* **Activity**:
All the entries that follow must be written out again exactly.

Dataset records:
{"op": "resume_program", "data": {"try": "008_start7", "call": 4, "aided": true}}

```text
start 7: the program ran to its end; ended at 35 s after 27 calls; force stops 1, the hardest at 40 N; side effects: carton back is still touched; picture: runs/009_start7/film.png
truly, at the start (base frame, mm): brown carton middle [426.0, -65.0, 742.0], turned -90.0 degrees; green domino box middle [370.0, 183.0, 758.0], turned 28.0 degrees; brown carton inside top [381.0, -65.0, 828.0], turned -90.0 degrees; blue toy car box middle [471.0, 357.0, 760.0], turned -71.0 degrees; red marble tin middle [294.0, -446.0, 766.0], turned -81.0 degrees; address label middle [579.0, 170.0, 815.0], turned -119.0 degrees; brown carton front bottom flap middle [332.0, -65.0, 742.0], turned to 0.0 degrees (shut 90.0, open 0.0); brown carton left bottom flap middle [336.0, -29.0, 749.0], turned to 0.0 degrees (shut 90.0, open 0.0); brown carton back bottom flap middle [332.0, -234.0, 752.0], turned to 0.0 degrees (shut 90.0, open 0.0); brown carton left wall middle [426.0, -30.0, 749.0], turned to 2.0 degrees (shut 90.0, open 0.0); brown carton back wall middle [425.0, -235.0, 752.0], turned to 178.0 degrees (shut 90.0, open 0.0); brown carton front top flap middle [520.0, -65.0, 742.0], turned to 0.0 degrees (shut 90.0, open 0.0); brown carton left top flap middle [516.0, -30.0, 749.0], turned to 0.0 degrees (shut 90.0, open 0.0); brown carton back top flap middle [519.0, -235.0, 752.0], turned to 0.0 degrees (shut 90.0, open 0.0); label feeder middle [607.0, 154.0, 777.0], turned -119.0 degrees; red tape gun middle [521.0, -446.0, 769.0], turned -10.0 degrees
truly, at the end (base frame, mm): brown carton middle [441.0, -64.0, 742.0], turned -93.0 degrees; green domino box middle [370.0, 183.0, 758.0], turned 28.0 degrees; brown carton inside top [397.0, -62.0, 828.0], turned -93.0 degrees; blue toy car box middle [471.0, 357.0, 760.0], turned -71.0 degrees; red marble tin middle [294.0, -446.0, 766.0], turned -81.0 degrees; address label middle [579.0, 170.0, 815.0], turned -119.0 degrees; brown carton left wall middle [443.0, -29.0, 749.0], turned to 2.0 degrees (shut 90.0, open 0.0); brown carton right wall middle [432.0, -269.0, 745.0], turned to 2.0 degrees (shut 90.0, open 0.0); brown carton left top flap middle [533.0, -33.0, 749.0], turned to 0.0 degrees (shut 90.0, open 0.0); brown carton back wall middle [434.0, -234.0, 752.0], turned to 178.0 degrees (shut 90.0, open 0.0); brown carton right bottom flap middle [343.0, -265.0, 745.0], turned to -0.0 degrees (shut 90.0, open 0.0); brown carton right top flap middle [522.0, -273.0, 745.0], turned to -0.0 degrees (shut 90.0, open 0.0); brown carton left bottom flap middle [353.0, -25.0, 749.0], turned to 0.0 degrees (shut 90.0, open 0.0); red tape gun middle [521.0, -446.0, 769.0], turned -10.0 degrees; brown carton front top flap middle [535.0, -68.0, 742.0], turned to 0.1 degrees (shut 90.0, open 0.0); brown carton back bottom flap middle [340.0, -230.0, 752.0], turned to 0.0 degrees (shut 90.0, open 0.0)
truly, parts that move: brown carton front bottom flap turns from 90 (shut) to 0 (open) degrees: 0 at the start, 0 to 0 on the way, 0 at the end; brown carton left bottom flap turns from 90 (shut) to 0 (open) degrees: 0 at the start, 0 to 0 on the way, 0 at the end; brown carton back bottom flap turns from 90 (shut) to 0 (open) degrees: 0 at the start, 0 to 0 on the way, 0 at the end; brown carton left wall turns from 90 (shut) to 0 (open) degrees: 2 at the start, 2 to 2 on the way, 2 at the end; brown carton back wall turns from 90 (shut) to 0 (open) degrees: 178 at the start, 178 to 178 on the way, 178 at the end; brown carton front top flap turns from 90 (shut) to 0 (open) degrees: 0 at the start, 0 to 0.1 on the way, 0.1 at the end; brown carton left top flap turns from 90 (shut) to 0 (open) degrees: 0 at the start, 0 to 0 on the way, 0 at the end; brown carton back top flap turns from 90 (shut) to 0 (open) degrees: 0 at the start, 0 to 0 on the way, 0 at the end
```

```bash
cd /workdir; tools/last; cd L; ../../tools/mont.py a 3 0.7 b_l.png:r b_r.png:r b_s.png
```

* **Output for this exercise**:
{"op": "resume_program", "data": {"try": "008_start7", "call": 4, "aided": true}}

```text
start 7: the program ran to its end; ended at 35 s after 27 calls; force stops 1, the hardest at 40 N; side effects: carton back is still touched; picture: runs/009_start7/film.png
truly, at the start (base frame, mm): brown carton middle [426.0, -65.0, 742.0], turned -90.0 degrees; green domino box middle [370.0, 183.0, 758.0], turned 28.0 degrees; brown carton inside top [381.0, -65.0, 828.0], turned -90.0 degrees; blue toy car box middle [471.0, 357.0, 760.0], turned -71.0 degrees; red marble tin middle [294.0, -446.0, 766.0], turned -81.0 degrees; address label middle [579.0, 170.0, 815.0], turned -119.0 degrees; brown carton front bottom flap middle [332.0, -65.0, 742.0], turned to 0.0 degrees (shut 90.0, open 0.0); brown carton left bottom flap middle [336.0, -29.0, 749.0], turned to 0.0 degrees (shut 90.0, open 0.0); brown carton back bottom flap middle [332.0, -234.0, 752.0], turned to 0.0 degrees (shut 90.0, open 0.0); brown carton left wall middle [426.0, -30.0, 749.0], turned to 2.0 degrees (shut 90.0, open 0.0); brown carton back wall middle [425.0, -235.0, 752.0], turned to 178.0 degrees (shut 90.0, open 0.0); brown carton front top flap middle [520.0, -65.0, 742.0], turned to 0.0 degrees (shut 90.0, open 0.0); brown carton left top flap middle [516.0, -30.0, 749.0], turned to 0.0 degrees (shut 90.0, open 0.0); brown carton back top flap middle [519.0, -235.0, 752.0], turned to 0.0 degrees (shut 90.0, open 0.0); label feeder middle [607.0, 154.0, 777.0], turned -119.0 degrees; red tape gun middle [521.0, -446.0, 769.0], turned -10.0 degrees
truly, at the end (base frame, mm): brown carton middle [441.0, -64.0, 742.0], turned -93.0 degrees; green domino box middle [370.0, 183.0, 758.0], turned 28.0 degrees; brown carton inside top [397.0, -62.0, 828.0], turned -93.0 degrees; blue toy car box middle [471.0, 357.0, 760.0], turned -71.0 degrees; red marble tin middle [294.0, -446.0, 766.0], turned -81.0 degrees; address label middle [579.0, 170.0, 815.0], turned -119.0 degrees; brown carton left wall middle [443.0, -29.0, 749.0], turned to 2.0 degrees (shut 90.0, open 0.0); brown carton right wall middle [432.0, -269.0, 745.0], turned to 2.0 degrees (shut 90.0, open 0.0); brown carton left top flap middle [533.0, -33.0, 749.0], turned to 0.0 degrees (shut 90.0, open 0.0); brown carton back wall middle [434.0, -234.0, 752.0], turned to 178.0 degrees (shut 90.0, open 0.0); brown carton right bottom flap middle [343.0, -265.0, 745.0], turned to -0.0 degrees (shut 90.0, open 0.0); brown carton right top flap middle [522.0, -273.0, 745.0], turned to -0.0 degrees (shut 90.0, open 0.0); brown carton left bottom flap middle [353.0, -25.0, 749.0], turned to 0.0 degrees (shut 90.0, open 0.0); red tape gun middle [521.0, -446.0, 769.0], turned -10.0 degrees; brown carton front top flap middle [535.0, -68.0, 742.0], turned to 0.1 degrees (shut 90.0, open 0.0); brown carton back bottom flap middle [340.0, -230.0, 752.0], turned to 0.0 degrees (shut 90.0, open 0.0)
truly, parts that move: brown carton front bottom flap turns from 90 (shut) to 0 (open) degrees: 0 at the start, 0 to 0 on the way, 0 at the end; brown carton left bottom flap turns from 90 (shut) to 0 (open) degrees: 0 at the start, 0 to 0 on the way, 0 at the end; brown carton back bottom flap turns from 90 (shut) to 0 (open) degrees: 0 at the start, 0 to 0 on the way, 0 at the end; brown carton left wall turns from 90 (shut) to 0 (open) degrees: 2 at the start, 2 to 2 on the way, 2 at the end; brown carton back wall turns from 90 (shut) to 0 (open) degrees: 178 at the start, 178 to 178 on the way, 178 at the end; brown carton front top flap turns from 90 (shut) to 0 (open) degrees: 0 at the start, 0 to 0.1 on the way, 0.1 at the end; brown carton left top flap turns from 90 (shut) to 0 (open) degrees: 0 at the start, 0 to 0 on the way, 0 at the end; brown carton back top flap turns from 90 (shut) to 0 (open) degrees: 0 at the start, 0 to 0 on the way, 0 at the end
```

```bash
cd /workdir; tools/last; cd L; ../../tools/mont.py a 3 0.7 b_l.png:r b_r.png:r b_s.png
```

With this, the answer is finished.